Religious people, who may appear to be controlled or emotional, have their own perspectives on the priorities they give to their experience, belief, and faith, to their own practice or to the formal sanctions of others. While individuals may be lost in, or set against, a religious system, they have seldom just "thought up" for themselves what it is they believe; it must be "found" or received [14].
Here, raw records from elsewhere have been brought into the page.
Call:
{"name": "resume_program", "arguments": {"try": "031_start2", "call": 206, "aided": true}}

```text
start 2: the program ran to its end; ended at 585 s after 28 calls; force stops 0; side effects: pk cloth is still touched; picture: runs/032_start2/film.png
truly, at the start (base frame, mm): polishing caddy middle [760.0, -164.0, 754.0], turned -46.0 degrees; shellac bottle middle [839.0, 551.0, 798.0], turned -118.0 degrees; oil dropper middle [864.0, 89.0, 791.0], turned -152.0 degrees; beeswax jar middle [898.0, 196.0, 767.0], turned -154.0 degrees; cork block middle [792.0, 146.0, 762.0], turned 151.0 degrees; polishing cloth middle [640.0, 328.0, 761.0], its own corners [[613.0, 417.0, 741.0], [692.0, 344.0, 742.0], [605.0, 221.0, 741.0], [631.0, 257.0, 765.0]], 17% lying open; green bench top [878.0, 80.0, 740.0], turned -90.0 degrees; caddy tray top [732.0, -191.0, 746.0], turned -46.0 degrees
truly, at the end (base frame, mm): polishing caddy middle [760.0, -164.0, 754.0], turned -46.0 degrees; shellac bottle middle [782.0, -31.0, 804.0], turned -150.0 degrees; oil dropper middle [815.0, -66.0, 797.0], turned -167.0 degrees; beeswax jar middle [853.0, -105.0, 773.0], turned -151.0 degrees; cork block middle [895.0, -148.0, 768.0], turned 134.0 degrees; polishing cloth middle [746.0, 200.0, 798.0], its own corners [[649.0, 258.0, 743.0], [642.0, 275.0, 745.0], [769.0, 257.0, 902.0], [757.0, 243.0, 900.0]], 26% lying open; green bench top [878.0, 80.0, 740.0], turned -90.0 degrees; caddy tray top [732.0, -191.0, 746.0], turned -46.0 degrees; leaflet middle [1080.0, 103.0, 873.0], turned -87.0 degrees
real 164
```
So again it appears necessary that a reasoned faith, one which considers personal and institutional perspectives, is the best approach to religion. The essence of religion is the experience; one must share the experience to clearly understand or identify the nature of the incident. And we insist that understanding is a necessary part of a faith that remains vital. Cognitive rational explanations only go so far, but we expect them, at least to some degree, to give us security, assurance, and emotional stability. To use again the old example, those who have never fallen in love can talk about the phenomenon rationally but cannot "explain" or account for the emotion itself, the non-rational aspect of the experience and the sometimes strange behavior that accompanies it, until they experience the phenomenon for themselves. Bambi's lack of understanding and even rejection of the phenomenon in the Disney classic movie provides a good example. Once he, too, becomes "twitterpated," the confusion is removed. Afterwards, he can join others in the understanding, the rational discussion of the ineffable experience. Faith then, whether religious or scientific, must include the rational perspective about the truth of experience or the human interaction with reality becomes meaningless. But it is "faith" because we rely on some other source than our own senses to trust that the unseen reality exists.
Notes
1. Brown, 90.
2. Bouquet, 19-20.
3. Strunk, 196.
4. Whittaker, ix.
5. Whittaker, 3-4.
6. Strunk, 158-159.
7. Strunk 116.
8. Bregman 3.
9. Brown, 115.
10. Otto, 7.
11. Schleiermacher, 16.
12. Miller, 31.
13. Bouquet, 6.
14. Brown, 17.
Bibliography
Bouquet, A.C. Religious Experience: Its Nature, Types, and Validity. Westport, CT: Greenwood Press, Publ., 1968.
Bregman, Lucy. The Rediscovery of the Inner Experience. Chicago: Nelson Hall, 1982.
Brown, L.B. The Psychology of Religion. London: SPCK, 1988.
Miller, Ed. L. Believing in God: Readings on Faith and Reason. Upper Saddle River, NJ: Prentice-Hall, 1996.
Otto, Rudolf. The Idea of the Holy: An Inquiry into the Non- Rational Factor in the Idea of the Divine and its Relation to the Rational. John W. Harvey (transl). London: Oxford University Press, 1970.
Schleiermacher, Friedrich. On Religion: Speeches to its Cultured Despisers. John Oman (transl). New York: Harper and Brothers, Publ., 1958.
Strunk, Orlo (ed). Readings in the Psychology of Religion. New York: Abingdon Press, 1959.
Whittaker, John H. Matters of Faith and Matters of Principle: Religious Truth Claims and Their Logic. San Antonio, TX: Trinity University Press, 1981.